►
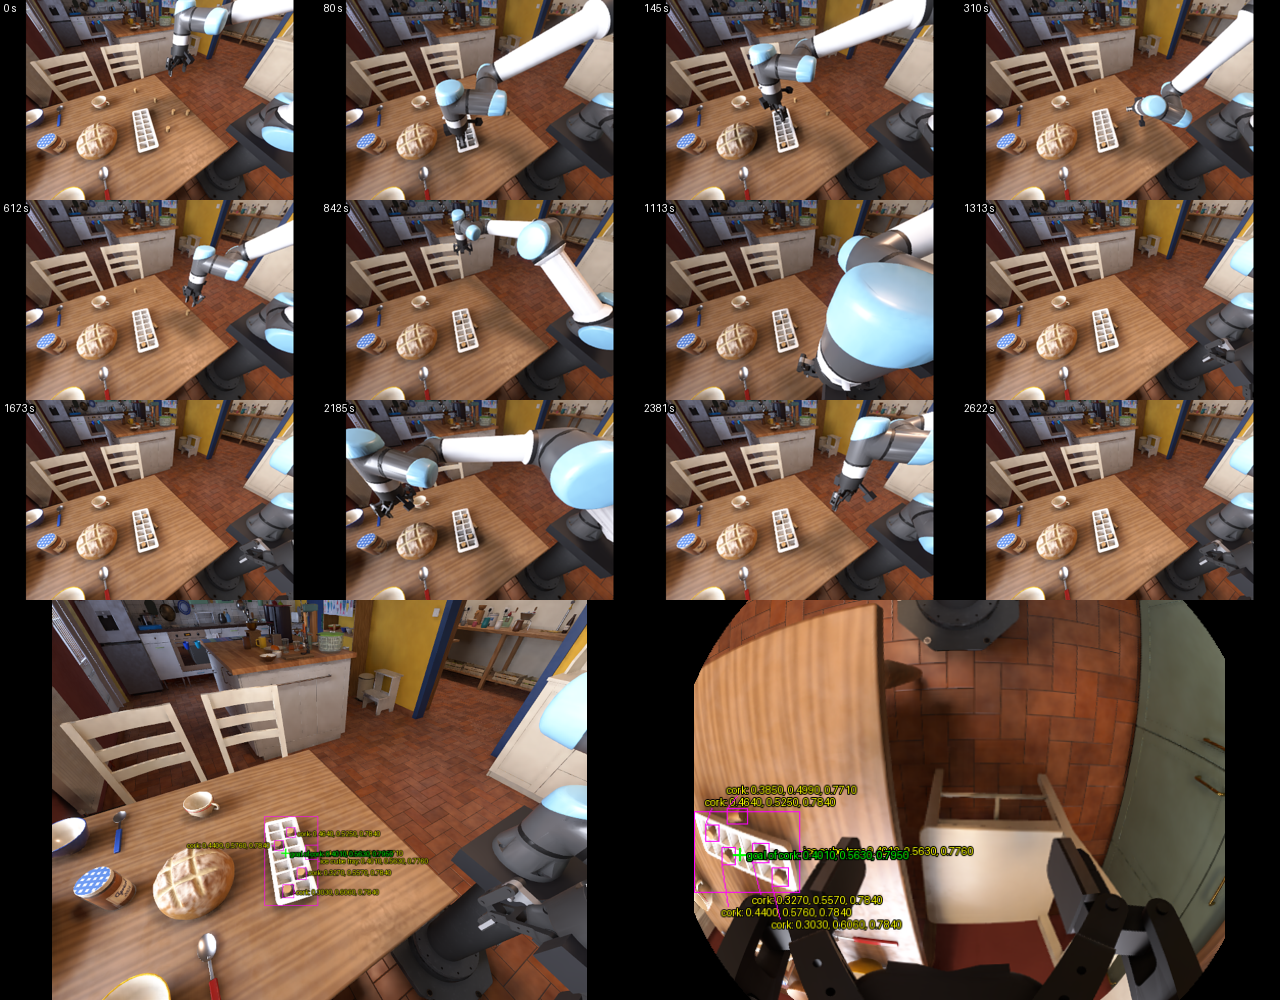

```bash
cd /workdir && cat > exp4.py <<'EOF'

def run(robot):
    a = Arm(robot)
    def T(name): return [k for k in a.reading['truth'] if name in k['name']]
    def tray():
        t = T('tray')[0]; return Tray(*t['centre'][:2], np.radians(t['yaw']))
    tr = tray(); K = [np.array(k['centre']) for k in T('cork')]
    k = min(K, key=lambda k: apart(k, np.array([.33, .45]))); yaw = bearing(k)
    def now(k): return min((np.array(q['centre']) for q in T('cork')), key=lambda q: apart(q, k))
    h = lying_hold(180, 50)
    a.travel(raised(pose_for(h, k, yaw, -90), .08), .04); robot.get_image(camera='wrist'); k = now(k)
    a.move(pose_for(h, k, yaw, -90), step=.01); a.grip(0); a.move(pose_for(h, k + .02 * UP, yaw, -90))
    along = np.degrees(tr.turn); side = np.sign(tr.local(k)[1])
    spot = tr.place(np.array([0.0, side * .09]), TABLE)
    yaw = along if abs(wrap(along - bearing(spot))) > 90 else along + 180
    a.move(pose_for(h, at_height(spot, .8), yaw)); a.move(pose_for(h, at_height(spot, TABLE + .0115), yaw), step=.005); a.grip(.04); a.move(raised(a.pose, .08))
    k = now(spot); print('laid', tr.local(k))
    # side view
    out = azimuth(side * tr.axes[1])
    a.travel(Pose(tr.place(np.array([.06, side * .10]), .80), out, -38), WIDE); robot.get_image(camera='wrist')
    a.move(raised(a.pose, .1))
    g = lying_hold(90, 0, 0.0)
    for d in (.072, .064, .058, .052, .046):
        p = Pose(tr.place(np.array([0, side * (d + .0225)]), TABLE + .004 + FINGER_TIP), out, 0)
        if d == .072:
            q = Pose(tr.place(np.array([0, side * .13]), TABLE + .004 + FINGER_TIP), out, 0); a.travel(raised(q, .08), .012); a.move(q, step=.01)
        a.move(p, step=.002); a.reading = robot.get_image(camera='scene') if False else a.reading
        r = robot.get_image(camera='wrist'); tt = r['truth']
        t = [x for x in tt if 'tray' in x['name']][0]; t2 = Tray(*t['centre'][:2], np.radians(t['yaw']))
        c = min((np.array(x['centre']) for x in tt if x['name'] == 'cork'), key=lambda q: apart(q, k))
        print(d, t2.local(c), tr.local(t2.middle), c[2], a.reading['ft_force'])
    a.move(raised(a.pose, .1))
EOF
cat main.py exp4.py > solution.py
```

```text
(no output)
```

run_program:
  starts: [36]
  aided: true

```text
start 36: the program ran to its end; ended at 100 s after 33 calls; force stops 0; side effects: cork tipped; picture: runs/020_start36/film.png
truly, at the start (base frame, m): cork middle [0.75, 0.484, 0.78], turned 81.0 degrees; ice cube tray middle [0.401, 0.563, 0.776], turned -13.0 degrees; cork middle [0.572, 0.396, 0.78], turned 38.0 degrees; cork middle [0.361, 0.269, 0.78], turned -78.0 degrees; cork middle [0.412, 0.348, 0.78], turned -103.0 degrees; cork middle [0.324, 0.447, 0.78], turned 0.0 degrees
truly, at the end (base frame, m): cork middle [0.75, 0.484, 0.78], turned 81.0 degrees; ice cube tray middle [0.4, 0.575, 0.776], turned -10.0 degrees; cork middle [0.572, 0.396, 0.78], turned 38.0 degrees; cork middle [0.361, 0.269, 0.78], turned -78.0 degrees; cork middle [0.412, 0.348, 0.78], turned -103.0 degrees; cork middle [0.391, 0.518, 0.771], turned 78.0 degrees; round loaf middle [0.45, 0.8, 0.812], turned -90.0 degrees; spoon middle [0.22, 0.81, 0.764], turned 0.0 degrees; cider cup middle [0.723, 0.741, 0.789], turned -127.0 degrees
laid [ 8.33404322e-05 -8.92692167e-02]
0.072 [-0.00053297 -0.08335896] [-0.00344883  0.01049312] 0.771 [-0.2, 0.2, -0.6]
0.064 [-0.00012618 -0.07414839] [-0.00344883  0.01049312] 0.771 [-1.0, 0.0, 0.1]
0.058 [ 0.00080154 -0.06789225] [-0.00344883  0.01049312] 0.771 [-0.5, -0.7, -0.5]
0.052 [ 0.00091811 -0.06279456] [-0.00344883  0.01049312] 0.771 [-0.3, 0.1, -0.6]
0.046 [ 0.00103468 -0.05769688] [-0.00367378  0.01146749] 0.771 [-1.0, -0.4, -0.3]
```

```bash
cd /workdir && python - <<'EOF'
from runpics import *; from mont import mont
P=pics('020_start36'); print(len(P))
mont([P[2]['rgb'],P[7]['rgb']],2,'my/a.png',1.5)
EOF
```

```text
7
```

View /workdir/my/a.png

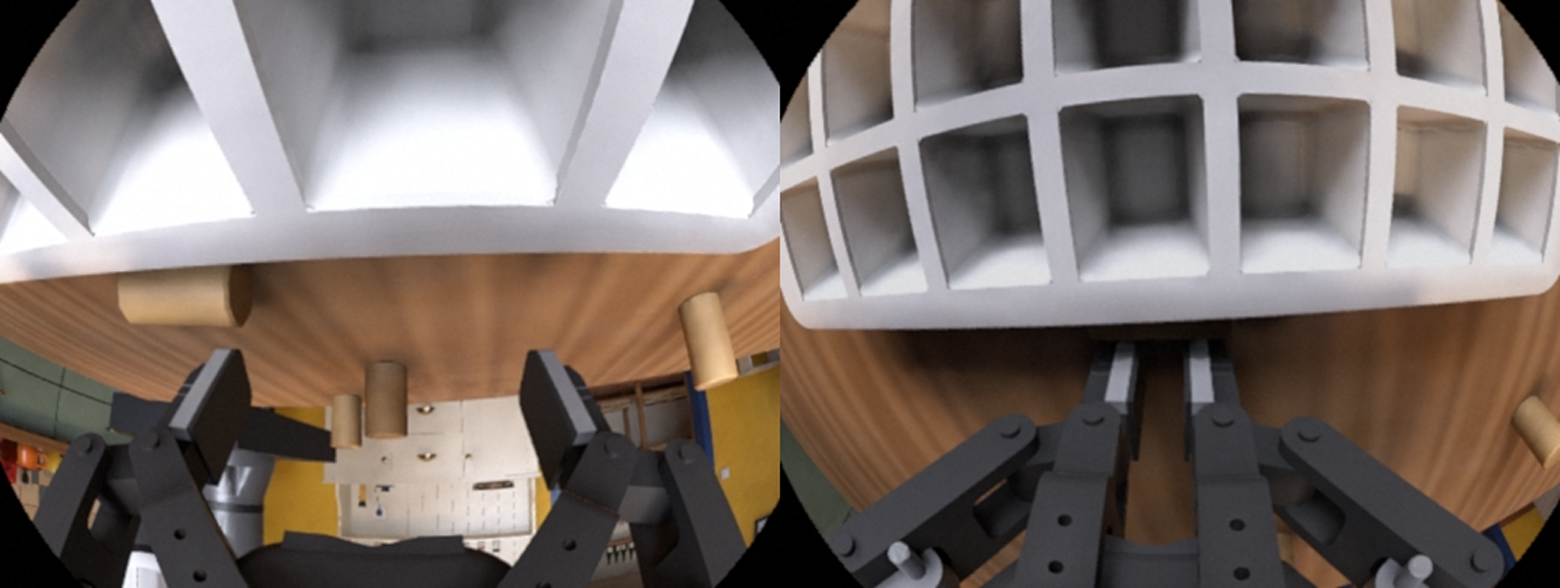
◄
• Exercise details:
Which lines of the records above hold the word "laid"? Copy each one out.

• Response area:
    k = now(spot); print('laid', tr.local(k))
laid [ 8.33404322e-05 -8.92692167e-02]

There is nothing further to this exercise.